AWS Route53 Deep Dive

AWS Route53 Deep Dive

January 8, 2021 / Nirav Shah

Before dive into this, we assume that you already know DNS service in TCP/IP protocol

  • You can use Amazon Route53 to register new domains, transfer existing domains, route traffic for your domains to your AWS and external resources & monitor the health of resources.
  • It’s a service like DNS (Domain Name System) in TCP/IP Protocol.
  • It also supports IPV6
  • Route53 is Global Service which means that you can access this service from any region.

Route53 name history

  • The reason is that DNS has TCP Port is 53, So that’s why we called it as Route53 Service in AWS.
  • In the US the busiest and traffic way is Route53, So that’s why AWS give this service name as Route53. 

Route53 Functions:

DNS management

A hosted zone tells Route 53 how to respond to DNS queries for a domain such as example.com.

Traffic management

A visual tool that lets you easily create policies for multiple endpoints in complex configurations.

Availability monitoring

Health checks monitor your applications and web resources, and direct DNS queries to healthy resources.

 Domain registration

A domain is a name, such as example.com, that your users use to access your application.

Route53 Performs three main functions,

  1. Register a Domain, for example, www.eternalsoftsolutions.com
  2. As a DNS it also routes the internet traffic to your resources for your Domains.
  3. Check the health of your resources.

You can use Route53 any combination of the functions,

  • For Ex. You can use Route53 for the register your domains and route internet traffic to your resources
  • You can use Route53 to route internet traffic for a domain that you have registered with another domain registrar. Ex. GoDaddy

When you register our domain with Route53 the service automatically create DNS service for the domain by doing the following.

  • It creates a hosted zone that has the same name as your domain.
  • It assigns a set of four name server to the hosted zone, unique to the account

AWS Supports:

  1. Generic top level domains 
    Ex. .com, .org, .net ,Etc
  2. Geographic top level domains 
    Ex. For india – .in, For US – .us, For China – .cn , Etc

AWS Limit

Each AWS Route53 account is limited to a maximum of 500 hosted zones and 10,000 resources record sets per hosted zone. 

Note- You can increase by requesting to AWS Support

Support DNS Records type by Route53

  • NS Record – Name server record. Used for delegating hostname to name server. NS record defines which name server is authoritative for a particular zone or Domain name and points you to another DNS server.
  • SOA Record – Start Of authority record. Every single zone has one and only one SOA resource record at the beginning of the zone.
    • It is not an actual record, it includes below information,
      • Who is the owner of the domain and its associated email address.
      • The authoritative server information.
      • The serial number which is incremented with changes in zone data.
      • The refreshing time cycle info and the TTL 
  • A Record – Address record. Map IP address to a unique domain.
  • AAAA Record – Use for IPV6 address record.

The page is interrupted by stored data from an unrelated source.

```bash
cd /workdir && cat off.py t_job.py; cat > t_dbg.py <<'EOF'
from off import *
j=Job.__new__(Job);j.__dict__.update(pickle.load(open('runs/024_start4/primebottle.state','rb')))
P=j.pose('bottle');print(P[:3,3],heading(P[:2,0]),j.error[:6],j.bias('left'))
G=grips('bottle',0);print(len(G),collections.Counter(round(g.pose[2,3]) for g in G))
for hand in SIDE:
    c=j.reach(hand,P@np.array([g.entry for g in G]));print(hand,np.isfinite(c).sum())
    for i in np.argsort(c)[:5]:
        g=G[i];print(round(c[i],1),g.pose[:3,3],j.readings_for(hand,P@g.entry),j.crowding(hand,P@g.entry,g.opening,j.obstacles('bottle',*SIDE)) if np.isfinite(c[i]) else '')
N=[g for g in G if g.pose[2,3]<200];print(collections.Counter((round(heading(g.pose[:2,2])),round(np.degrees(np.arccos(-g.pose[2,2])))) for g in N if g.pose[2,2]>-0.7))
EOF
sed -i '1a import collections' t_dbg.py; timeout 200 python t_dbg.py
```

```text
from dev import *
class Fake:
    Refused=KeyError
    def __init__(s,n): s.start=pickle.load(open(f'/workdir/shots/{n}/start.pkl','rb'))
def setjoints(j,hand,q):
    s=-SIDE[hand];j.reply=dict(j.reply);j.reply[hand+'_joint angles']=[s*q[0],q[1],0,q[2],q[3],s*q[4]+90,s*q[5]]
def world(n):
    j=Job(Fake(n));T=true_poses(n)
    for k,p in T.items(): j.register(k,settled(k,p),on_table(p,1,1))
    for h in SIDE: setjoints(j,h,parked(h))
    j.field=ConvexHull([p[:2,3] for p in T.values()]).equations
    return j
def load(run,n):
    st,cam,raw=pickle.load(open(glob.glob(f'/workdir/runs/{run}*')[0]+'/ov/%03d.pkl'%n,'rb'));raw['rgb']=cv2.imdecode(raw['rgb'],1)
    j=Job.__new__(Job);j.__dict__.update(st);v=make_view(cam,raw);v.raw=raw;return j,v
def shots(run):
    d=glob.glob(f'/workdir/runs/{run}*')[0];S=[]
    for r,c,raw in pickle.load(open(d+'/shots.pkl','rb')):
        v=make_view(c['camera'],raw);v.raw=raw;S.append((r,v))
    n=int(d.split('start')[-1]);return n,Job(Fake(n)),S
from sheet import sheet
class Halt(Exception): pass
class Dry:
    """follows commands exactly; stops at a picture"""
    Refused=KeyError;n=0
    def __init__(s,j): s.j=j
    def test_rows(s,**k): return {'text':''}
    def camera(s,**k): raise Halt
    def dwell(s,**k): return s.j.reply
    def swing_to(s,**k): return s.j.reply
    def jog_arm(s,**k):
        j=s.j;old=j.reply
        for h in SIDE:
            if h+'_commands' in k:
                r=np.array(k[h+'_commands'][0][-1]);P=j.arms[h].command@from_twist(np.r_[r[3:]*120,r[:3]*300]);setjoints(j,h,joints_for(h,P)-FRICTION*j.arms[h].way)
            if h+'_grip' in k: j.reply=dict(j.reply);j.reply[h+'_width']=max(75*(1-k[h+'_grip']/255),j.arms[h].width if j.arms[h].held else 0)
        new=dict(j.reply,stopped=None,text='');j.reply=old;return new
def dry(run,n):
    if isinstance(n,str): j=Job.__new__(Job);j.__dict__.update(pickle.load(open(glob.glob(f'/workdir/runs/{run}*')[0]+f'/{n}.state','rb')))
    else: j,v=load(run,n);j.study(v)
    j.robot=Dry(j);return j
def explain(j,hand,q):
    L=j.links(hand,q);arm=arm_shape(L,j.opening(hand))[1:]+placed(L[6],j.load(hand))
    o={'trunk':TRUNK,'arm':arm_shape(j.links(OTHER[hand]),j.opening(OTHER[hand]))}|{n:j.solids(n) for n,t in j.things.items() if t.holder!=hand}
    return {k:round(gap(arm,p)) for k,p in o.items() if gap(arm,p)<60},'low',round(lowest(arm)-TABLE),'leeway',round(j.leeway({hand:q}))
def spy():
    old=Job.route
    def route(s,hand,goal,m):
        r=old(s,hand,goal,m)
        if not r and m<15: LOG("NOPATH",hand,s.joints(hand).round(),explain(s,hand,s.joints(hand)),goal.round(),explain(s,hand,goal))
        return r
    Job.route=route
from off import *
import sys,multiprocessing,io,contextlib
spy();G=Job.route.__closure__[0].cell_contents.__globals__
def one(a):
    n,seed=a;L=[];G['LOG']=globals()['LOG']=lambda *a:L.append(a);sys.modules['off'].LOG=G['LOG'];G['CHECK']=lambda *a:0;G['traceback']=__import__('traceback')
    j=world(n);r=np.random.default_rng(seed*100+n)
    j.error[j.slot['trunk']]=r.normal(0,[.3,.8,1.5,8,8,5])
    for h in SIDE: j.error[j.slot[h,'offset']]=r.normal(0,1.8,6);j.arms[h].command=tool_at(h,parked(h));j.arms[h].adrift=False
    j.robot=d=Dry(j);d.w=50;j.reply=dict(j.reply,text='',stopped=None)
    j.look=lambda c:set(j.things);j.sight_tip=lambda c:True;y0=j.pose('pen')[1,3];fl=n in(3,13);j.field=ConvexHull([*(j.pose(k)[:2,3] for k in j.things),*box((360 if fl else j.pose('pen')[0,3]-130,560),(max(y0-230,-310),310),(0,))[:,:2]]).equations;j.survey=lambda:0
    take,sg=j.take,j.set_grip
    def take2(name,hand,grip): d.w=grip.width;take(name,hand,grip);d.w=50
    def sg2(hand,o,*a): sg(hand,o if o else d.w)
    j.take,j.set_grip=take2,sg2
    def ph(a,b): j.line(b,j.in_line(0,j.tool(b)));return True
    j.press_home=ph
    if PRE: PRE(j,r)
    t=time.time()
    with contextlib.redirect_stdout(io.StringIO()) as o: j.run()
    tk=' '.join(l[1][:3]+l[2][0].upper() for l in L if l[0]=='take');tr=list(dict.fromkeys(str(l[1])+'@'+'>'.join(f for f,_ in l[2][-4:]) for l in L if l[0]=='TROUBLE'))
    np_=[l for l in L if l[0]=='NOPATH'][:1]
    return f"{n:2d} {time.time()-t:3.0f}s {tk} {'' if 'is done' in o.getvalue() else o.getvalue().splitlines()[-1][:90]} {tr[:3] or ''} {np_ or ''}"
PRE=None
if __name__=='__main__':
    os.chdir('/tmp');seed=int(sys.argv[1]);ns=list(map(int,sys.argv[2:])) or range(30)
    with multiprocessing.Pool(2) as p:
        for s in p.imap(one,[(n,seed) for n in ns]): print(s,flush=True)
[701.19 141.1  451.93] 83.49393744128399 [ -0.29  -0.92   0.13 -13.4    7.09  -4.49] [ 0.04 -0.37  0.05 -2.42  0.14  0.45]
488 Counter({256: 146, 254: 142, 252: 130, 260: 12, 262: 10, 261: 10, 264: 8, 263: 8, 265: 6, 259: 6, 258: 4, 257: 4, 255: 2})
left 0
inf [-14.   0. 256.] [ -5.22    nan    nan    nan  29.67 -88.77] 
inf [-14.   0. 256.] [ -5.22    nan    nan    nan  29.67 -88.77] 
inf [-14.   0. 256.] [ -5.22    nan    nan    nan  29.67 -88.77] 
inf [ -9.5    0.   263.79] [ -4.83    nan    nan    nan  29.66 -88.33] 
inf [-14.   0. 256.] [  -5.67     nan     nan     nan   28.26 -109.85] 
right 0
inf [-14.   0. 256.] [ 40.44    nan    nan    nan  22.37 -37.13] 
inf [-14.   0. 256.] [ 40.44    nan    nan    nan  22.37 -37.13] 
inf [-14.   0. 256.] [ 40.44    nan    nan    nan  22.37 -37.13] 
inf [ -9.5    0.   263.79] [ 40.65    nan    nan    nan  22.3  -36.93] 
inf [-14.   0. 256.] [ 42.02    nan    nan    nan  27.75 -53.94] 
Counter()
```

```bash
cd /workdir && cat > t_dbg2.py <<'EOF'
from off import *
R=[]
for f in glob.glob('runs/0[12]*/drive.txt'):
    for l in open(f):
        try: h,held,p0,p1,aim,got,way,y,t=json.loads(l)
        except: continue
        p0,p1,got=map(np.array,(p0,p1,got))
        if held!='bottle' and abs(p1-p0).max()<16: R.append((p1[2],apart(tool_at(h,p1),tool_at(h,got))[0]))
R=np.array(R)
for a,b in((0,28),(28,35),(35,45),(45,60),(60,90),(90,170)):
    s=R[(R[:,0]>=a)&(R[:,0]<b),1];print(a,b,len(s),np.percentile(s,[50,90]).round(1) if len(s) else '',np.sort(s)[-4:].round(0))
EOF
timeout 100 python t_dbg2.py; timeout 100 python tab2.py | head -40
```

Map IPV6 address to a unique domain.
  • CNAME Record – Canonical Name Maps an alias name to the hostname. Can create for subdomains. We can not create it for the root domain.
  • MX Record – Mail exchange record. Define where to deliver the mail for a domain name.

AWS Route53 Routing policies:

When you create any record, you choose routing policies which determine how Amazon Route53 responds to the queries.

  • Simple routing policy – In this DNS policy we can accommodate a single FQDN (fully qualified domain name) or IP address. For A record, you can enter the IP address as the value. For load balancers, you can use CNAME.
  • Failover routing policy – Failover routing allows you to route traffic to a resource when the resource is healthy and to another resource when the first one is unhealthy.
  • Geolocation routing policy –Geolocation Routing Policy allows access to the resources based on the geographic location of the users or client.
  • Geoproximity routing policy –Use for routing traffic based on the location of resources and, optionally, shift traffic from resources in one location to resources in another.
  • Latency routing policy – Use when you have resources in multiple AWS Regions and you want to route traffic to the region that provides the best latency.
  • Multivalue answer routing policy – Use for responding to DNS queries with up to eight healthy records selected at random.

Weighted routing policy – In this you can  weight per subnets.You create records that have the same name and type and assign each record a relative weight.To stop sending traffic to a resource you just need to change the weight of the record to 0.